La stratégie du loud quitting
Pour se faire augmenter, ils menacent de démissionner... ce qui est risqué

Si l'employeur refuse d'écouter, cela peut devenir bruyant: de plus en plus d'employés se lâchent pour obtenir une augmentation de salaire et menacent de démissionner.
Publié: 01.05.2023 à 14:01 heures
Martin Schmidt

On pourrait s'attendre à ce que les employés aient le dernier mot dans les négociations en raison de la pénurie actuelle de personnel qualifié. Mais en réalité, ils se cassent souvent les dents sur la question des augmentations de salaire. Cela génère de la frustration et, depuis peu, une attitude moins tolérante. Certains collaborateurs se lâchent et menacent même de démissionner s'ils n'obtiennent pas une augmentation de salaire: un phénomène que l'on nomme le «loud quitting».

Un coup d'œil sur les chiffres montre que les employeurs ont tendance à se montrer radins en matière d'augmentations de salaire. L'année dernière, l'augmentation générale des prix de 2,8% a plus que mangé l'augmentation moyenne des salaires de 2,2%. En Allemagne et aux Etats-Unis, les salaires réels ont même baissé de plus de 3%. Il n'est donc pas surprenant qu'aux Etats-Unis, les jeunes travailleurs soient plus nombreux à taper du poing sur la table.

Risque de licenciement pour les trop audacieux

«En règle générale, seuls les travailleurs très recherchés sur le marché du travail et qui trouveraient immédiatement un autre emploi font usage de ce moyen», explique Matthias Mölleney, expert du marché du travail, au «Tagesanzeiger».

La pénurie de personnel qualifié ne cesse de s'aggraver: que ce soit dans les soins...
Photo: Luisa Ita
1/5

En effet, celui qui surestime sa position de négociation peut rapidement se retrouver sur le carreau. Car les employeurs peuvent aussi considérer l'attitude chahuteuse comme un manquement de loyauté. Ce qui peut se solder par un avertissement, voire, dans le pire des cas, par un licenciement.

Pénurie attendue de 365'000 spécialistes dans deux ans

Mais la pénurie de personnel qualifié a désormais touché pratiquement tous les secteurs en Suisse: les restaurants et, depuis peu, le groupe hospitalier de Fribourg, réduisent leurs horaires d'ouverture. Les entreprises informatiques et les groupes industriels cherchent désespérément du personnel. Selon une étude de l'agence de placement Dynajobs AG, il manquera 200'000 personnes cette année. Dans deux ans, ce sera 365'000 personnes.
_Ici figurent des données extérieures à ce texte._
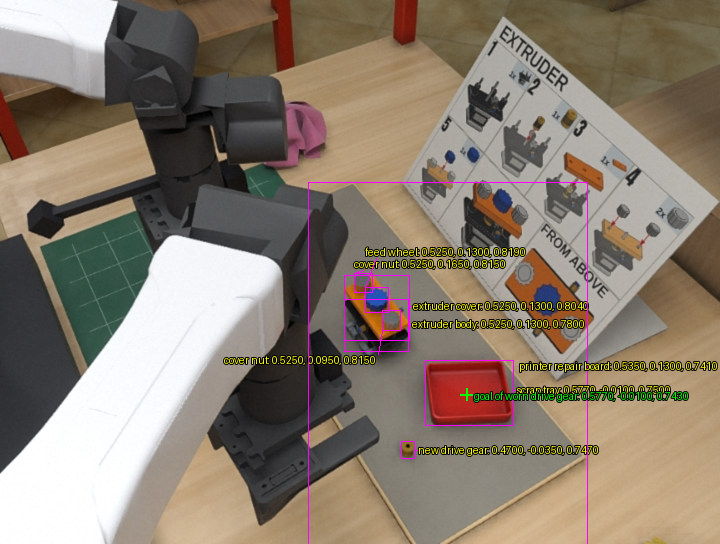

«En période de grave pénurie de main-d'œuvre qualifiée, les travailleurs ont généralement plus de pouvoir, et c'est pourquoi le groupe qui peut se permettre un 'Loud quitting' est inhabituellement important», explique Matthias Mölleney au «Tagesanzeiger».

La semaine à 4 jours pour attirer les salariés

Si certains employeurs sont réticents à accorder des augmentations, d'autres tentent en revanche d'être plus attractifs en proposant des meilleures conditions d'emploi. Blick avait notamment traité de ceux qui mettaient en avant la semaine à 4 jours.

Si une telle démarche semble a priori très coûteuse, elle serait en réalité viable, selon ses précurseurs, car la productivité gagnée semble compenser le jour de travail perdu. D'ailleurs, la population helvétique semble être majoritaire à soutenir un tel rythme de travail. Comme le relaye le «Tagesanzeiger», deux-tiers de la population soutiendrait ce modèle, que l'Islande a d'ailleurs récemment introduit.